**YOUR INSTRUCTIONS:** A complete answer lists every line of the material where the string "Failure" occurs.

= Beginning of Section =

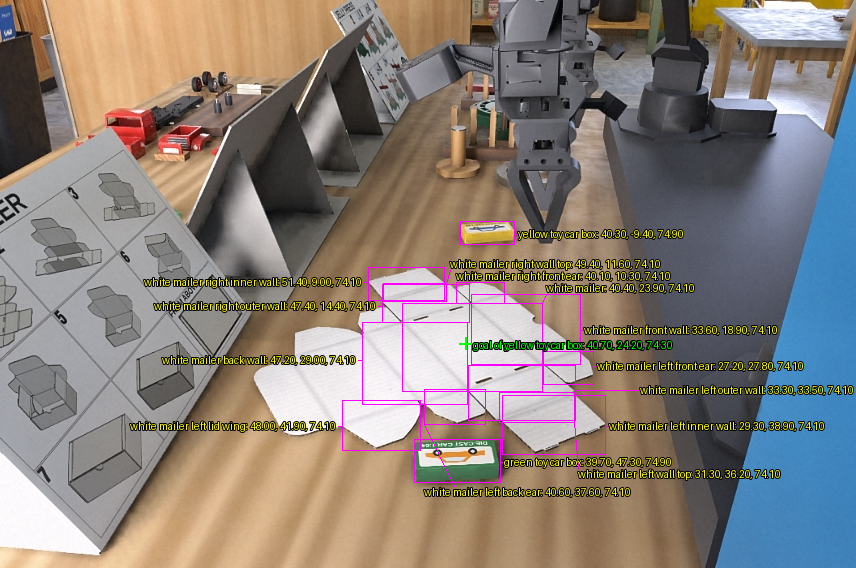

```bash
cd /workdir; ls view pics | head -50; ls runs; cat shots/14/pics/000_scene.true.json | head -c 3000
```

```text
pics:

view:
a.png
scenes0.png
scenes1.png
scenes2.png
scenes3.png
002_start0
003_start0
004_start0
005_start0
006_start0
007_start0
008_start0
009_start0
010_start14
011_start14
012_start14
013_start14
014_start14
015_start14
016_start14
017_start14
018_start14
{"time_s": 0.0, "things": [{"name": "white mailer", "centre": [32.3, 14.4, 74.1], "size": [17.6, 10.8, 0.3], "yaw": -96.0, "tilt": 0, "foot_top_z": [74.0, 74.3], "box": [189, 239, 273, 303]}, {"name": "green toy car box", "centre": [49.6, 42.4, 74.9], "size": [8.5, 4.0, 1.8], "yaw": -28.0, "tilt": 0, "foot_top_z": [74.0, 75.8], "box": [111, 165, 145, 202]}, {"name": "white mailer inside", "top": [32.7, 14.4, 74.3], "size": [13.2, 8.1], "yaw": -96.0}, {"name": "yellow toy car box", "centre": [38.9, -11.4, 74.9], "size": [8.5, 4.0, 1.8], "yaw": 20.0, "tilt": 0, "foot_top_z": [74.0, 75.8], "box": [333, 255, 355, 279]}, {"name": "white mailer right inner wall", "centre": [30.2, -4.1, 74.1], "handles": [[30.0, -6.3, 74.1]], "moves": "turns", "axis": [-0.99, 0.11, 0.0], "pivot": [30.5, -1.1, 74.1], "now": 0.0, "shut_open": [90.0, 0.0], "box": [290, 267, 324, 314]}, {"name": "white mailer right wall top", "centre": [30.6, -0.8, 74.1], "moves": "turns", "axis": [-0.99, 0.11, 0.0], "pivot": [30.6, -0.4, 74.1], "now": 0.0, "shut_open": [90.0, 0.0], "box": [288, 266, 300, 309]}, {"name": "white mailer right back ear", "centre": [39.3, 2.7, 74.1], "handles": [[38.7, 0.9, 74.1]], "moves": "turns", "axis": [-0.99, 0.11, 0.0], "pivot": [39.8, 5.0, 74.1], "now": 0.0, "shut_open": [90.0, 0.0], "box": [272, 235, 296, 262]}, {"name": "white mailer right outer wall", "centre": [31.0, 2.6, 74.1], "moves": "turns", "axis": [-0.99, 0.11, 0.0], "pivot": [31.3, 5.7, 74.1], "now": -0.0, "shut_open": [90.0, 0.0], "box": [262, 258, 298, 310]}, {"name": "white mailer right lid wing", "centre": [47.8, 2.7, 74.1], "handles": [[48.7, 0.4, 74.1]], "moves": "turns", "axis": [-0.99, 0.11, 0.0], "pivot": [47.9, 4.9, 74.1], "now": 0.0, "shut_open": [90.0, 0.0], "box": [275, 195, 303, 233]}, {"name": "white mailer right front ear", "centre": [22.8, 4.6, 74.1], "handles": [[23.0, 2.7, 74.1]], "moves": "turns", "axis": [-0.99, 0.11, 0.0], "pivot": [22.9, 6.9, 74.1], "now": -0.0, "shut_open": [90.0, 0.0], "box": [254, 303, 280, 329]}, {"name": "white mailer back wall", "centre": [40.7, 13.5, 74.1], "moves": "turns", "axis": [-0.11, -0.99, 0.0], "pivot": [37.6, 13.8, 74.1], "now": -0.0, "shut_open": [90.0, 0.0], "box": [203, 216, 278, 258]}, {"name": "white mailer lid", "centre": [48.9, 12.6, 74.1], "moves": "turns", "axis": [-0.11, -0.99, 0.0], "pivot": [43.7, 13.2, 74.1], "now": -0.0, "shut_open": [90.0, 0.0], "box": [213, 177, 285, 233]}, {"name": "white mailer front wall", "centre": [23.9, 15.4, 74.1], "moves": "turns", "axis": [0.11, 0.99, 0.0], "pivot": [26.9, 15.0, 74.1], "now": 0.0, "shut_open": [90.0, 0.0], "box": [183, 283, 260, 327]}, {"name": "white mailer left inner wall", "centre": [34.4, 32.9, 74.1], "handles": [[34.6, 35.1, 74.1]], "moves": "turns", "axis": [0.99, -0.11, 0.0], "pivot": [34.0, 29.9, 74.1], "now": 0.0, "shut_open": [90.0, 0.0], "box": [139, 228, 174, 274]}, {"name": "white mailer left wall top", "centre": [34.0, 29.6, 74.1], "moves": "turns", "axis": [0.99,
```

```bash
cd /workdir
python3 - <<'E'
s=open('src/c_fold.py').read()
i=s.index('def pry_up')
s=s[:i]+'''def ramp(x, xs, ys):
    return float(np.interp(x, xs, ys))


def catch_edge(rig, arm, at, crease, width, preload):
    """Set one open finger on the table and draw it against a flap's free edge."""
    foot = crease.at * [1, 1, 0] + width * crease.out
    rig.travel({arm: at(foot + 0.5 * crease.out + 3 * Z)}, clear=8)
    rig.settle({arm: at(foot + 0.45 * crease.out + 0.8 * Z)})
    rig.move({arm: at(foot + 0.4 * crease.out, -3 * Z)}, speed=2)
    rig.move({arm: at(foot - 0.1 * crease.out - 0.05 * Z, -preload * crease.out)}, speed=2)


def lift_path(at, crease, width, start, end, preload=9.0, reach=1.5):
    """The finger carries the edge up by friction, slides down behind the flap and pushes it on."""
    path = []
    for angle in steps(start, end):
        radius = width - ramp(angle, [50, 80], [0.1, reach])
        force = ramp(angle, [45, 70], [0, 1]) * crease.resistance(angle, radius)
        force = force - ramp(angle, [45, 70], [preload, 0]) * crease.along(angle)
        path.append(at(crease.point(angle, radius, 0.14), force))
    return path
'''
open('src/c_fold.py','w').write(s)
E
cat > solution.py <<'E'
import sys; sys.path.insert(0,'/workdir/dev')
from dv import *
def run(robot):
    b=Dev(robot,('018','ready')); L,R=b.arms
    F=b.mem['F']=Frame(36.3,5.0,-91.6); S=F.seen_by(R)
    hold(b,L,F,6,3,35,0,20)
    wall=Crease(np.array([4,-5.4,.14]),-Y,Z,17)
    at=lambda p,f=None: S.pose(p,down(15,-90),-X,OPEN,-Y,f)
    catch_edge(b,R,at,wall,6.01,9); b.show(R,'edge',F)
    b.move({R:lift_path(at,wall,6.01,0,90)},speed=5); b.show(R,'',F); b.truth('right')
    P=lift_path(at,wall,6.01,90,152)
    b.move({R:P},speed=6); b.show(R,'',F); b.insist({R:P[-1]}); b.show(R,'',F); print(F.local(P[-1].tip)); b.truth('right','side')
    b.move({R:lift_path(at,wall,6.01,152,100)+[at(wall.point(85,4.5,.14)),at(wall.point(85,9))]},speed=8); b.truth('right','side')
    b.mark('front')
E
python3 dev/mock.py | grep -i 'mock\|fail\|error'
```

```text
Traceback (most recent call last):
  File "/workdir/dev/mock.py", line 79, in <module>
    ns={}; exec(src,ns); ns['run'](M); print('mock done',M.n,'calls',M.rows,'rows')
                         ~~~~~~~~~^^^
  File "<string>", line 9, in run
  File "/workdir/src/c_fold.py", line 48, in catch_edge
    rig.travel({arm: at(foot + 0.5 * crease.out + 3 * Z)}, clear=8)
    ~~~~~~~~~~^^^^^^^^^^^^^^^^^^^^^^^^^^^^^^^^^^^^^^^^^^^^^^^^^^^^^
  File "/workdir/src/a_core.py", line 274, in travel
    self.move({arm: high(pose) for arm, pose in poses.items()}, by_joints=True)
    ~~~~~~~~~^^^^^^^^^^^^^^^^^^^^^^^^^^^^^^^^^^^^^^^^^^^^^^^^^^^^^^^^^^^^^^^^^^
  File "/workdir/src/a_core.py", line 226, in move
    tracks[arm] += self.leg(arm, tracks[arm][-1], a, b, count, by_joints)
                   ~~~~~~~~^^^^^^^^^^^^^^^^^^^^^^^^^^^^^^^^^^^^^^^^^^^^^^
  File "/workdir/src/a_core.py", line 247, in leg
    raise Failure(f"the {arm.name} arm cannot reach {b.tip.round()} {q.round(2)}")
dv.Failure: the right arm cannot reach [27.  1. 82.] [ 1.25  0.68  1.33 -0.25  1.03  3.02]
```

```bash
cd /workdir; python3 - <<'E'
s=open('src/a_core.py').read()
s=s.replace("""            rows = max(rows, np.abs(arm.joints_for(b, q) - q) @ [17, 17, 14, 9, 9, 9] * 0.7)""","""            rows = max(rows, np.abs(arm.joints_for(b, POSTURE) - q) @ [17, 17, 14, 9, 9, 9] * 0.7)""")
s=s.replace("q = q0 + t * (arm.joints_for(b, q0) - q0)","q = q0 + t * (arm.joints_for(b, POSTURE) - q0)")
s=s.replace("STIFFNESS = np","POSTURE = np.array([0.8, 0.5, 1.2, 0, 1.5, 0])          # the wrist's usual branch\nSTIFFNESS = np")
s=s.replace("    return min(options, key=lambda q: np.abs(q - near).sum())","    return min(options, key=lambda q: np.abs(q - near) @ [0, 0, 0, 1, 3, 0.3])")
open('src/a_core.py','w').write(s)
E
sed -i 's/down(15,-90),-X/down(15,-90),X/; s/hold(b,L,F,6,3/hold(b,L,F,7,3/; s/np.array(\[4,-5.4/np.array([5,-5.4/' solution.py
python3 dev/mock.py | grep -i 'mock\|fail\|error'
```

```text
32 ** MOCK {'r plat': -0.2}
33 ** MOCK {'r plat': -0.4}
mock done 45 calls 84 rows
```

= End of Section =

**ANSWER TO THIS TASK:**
    raise Failure(f"the {arm.name} arm cannot reach {b.tip.round()} {q.round(2)}")
dv.Failure: the right arm cannot reach [27.  1. 82.] [ 1.25  0.68  1.33 -0.25  1.03  3.02]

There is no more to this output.